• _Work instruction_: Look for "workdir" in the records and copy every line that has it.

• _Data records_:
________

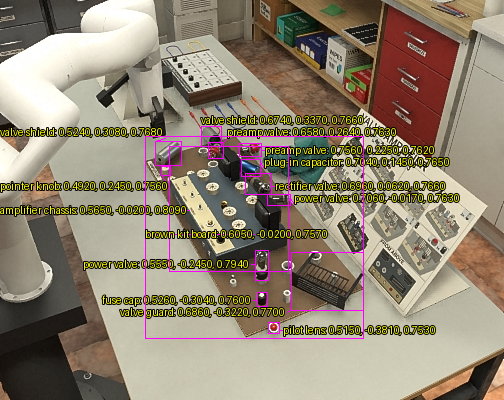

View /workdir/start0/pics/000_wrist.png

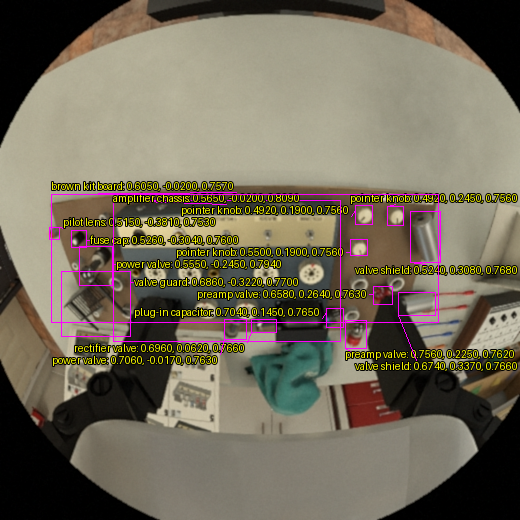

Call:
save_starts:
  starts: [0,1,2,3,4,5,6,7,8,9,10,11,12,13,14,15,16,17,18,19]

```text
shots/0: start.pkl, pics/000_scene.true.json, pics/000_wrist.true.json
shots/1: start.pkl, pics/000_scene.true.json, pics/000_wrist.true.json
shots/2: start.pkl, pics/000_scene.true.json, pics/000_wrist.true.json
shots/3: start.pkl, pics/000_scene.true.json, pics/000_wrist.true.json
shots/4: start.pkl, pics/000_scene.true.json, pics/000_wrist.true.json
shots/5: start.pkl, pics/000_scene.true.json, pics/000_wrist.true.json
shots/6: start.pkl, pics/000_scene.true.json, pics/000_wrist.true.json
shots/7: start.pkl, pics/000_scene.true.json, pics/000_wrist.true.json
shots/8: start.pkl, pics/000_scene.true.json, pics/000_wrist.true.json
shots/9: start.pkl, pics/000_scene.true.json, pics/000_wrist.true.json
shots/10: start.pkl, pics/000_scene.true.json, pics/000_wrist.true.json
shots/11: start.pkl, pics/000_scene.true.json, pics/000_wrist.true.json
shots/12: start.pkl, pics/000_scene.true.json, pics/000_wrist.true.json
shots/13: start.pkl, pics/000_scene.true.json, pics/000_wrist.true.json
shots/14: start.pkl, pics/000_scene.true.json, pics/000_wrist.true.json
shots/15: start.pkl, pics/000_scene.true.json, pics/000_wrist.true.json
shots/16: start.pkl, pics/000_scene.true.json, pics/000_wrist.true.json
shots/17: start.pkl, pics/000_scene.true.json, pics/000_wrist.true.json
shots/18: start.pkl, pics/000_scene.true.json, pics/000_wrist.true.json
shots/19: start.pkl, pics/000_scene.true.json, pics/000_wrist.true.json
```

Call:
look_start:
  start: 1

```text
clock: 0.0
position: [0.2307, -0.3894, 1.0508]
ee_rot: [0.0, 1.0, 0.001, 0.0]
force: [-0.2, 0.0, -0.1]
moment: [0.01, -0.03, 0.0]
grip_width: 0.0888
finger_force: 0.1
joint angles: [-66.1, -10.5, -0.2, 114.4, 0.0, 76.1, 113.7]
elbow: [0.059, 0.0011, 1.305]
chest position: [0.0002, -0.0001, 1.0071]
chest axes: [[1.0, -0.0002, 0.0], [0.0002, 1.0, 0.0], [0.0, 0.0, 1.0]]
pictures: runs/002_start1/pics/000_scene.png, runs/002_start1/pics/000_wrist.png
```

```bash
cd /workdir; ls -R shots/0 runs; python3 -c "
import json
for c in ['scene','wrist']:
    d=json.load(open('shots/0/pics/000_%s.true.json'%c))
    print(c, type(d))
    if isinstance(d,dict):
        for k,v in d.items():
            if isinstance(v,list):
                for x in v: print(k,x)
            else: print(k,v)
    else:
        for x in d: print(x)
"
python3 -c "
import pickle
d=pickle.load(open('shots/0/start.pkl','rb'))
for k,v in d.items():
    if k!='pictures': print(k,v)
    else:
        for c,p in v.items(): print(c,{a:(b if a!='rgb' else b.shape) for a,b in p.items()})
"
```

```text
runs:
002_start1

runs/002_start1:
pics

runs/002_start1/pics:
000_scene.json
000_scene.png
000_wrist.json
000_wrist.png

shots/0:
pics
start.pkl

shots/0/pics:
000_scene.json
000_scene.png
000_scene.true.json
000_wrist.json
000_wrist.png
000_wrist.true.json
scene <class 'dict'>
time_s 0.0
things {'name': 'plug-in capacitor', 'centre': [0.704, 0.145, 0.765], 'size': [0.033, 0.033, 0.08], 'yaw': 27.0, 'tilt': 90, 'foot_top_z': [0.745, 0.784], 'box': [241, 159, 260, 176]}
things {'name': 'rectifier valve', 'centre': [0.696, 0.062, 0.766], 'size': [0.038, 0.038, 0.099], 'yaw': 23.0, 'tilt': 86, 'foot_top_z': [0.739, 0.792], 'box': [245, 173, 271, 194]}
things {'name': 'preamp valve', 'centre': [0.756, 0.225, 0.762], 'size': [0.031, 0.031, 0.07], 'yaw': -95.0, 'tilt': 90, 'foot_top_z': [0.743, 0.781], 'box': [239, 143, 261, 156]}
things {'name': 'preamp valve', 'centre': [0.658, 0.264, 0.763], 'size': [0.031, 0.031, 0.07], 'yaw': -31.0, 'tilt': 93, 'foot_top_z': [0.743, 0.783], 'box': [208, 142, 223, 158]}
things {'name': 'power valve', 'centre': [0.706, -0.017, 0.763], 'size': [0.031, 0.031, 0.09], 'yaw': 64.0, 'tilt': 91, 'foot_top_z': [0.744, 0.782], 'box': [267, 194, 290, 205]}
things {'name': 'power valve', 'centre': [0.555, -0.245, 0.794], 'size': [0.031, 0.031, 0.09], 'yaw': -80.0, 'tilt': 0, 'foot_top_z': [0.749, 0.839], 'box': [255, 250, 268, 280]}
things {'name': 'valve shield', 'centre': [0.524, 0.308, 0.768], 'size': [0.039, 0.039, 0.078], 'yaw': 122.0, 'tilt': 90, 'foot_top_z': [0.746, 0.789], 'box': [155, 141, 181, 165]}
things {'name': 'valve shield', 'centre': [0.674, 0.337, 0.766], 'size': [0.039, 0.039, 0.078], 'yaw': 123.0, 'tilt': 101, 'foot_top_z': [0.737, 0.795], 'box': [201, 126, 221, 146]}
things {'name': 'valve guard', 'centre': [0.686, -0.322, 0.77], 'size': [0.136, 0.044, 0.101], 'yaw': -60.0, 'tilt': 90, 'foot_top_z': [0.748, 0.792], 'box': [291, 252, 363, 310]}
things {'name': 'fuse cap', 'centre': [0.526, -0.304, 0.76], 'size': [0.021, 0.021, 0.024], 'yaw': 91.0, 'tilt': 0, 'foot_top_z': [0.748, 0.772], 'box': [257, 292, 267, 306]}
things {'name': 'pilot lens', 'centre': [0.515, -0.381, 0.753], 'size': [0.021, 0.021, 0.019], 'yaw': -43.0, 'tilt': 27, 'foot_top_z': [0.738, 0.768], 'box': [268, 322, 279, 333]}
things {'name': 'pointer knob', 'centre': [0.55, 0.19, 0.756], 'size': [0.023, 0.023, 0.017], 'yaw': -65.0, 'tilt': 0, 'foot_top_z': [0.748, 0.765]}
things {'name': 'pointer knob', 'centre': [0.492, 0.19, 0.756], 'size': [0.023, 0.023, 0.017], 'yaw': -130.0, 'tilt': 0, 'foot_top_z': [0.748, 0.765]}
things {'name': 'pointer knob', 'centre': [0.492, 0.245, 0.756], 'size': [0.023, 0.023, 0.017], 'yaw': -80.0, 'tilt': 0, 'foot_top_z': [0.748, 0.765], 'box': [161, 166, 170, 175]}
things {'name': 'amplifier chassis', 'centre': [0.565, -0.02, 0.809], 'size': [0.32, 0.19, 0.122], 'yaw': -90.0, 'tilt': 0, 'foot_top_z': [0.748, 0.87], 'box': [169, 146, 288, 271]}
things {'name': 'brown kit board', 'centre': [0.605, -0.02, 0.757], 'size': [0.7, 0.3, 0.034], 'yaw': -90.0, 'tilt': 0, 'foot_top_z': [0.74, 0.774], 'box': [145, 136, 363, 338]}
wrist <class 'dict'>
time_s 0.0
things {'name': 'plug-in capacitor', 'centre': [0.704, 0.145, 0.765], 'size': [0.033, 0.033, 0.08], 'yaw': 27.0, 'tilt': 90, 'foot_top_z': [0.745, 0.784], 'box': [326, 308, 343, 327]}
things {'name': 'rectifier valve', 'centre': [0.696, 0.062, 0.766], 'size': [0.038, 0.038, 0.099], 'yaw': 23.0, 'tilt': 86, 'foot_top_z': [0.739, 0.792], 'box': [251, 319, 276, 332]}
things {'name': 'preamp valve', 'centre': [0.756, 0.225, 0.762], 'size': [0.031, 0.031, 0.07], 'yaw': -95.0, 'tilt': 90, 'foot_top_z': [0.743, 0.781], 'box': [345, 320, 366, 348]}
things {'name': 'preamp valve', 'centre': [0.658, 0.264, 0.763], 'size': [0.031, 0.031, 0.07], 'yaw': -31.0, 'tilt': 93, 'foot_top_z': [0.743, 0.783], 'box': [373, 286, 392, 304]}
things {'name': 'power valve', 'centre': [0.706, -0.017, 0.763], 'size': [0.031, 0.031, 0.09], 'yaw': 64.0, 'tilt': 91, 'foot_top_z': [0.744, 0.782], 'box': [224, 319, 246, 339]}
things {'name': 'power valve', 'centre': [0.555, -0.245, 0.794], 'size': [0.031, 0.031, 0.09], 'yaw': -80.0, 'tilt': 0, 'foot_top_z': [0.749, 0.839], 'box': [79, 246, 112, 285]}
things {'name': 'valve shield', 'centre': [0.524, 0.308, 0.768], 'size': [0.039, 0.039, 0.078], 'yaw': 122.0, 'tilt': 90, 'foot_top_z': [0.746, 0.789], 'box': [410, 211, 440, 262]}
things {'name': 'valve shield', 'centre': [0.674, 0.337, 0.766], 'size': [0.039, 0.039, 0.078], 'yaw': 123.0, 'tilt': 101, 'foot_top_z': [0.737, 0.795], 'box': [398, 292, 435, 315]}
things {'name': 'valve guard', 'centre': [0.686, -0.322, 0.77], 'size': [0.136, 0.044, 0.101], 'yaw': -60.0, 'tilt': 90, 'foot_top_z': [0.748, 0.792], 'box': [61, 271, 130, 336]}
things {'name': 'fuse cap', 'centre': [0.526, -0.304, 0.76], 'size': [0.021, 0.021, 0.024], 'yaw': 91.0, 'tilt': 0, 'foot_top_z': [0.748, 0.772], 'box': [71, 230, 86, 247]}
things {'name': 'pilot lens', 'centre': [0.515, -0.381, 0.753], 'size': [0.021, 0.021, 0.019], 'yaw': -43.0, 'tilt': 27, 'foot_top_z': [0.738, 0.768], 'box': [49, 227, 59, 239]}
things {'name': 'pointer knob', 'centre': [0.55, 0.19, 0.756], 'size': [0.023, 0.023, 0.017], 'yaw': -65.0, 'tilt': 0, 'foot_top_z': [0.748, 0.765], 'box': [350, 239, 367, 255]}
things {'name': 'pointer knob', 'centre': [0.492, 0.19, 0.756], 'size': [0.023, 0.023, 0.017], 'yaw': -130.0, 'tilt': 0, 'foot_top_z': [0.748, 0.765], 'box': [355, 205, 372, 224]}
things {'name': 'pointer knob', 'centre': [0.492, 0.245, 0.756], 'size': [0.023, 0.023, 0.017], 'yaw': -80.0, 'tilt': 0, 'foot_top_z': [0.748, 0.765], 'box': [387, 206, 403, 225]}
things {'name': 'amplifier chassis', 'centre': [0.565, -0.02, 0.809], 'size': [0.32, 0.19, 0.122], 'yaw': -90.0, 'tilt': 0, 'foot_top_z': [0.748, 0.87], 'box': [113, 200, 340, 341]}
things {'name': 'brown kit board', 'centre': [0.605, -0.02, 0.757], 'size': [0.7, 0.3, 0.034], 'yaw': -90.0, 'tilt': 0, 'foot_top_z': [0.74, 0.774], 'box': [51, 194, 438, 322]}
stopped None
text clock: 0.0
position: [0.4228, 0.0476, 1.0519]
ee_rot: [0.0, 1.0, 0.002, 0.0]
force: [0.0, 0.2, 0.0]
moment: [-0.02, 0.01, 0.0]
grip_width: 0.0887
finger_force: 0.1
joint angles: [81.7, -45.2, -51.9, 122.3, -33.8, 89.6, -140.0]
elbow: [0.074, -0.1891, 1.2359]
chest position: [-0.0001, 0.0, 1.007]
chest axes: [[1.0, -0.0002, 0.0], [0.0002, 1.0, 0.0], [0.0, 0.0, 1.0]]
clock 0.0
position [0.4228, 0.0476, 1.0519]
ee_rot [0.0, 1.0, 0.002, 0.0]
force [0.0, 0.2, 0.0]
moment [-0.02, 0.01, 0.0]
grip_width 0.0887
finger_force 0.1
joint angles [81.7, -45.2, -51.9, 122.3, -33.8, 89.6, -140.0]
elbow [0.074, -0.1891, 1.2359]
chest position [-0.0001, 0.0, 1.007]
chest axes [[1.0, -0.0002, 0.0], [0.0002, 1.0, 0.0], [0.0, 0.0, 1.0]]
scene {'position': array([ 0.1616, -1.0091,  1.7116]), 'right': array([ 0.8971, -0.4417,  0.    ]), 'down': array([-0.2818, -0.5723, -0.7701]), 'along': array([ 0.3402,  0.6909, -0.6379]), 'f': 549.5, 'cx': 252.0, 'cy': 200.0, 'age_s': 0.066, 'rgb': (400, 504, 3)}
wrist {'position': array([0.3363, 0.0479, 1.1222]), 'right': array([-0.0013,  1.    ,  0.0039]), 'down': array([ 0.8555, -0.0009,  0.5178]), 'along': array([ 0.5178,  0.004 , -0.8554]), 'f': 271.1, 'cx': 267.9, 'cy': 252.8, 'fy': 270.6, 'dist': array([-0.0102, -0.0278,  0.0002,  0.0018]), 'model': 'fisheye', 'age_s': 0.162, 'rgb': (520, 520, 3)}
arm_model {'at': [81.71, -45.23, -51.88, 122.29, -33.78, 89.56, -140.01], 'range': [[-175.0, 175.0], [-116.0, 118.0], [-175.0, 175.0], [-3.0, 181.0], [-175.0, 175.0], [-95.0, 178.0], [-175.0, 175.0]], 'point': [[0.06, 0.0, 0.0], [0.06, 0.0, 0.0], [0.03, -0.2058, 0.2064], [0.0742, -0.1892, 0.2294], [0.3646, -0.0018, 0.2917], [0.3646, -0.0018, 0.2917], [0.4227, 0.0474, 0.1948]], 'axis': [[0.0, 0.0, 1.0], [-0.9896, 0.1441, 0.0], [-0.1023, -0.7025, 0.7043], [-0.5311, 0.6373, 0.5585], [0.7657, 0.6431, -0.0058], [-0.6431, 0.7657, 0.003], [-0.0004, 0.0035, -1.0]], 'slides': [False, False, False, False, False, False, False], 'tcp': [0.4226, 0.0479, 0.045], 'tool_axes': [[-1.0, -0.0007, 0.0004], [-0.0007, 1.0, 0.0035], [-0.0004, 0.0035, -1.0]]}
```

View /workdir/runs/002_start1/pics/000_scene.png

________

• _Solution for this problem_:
View /workdir/start0/pics/000_wrist.png
cd /workdir; ls -R shots/0 runs; python3 -c "
View /workdir/runs/002_start1/pics/000_scene.png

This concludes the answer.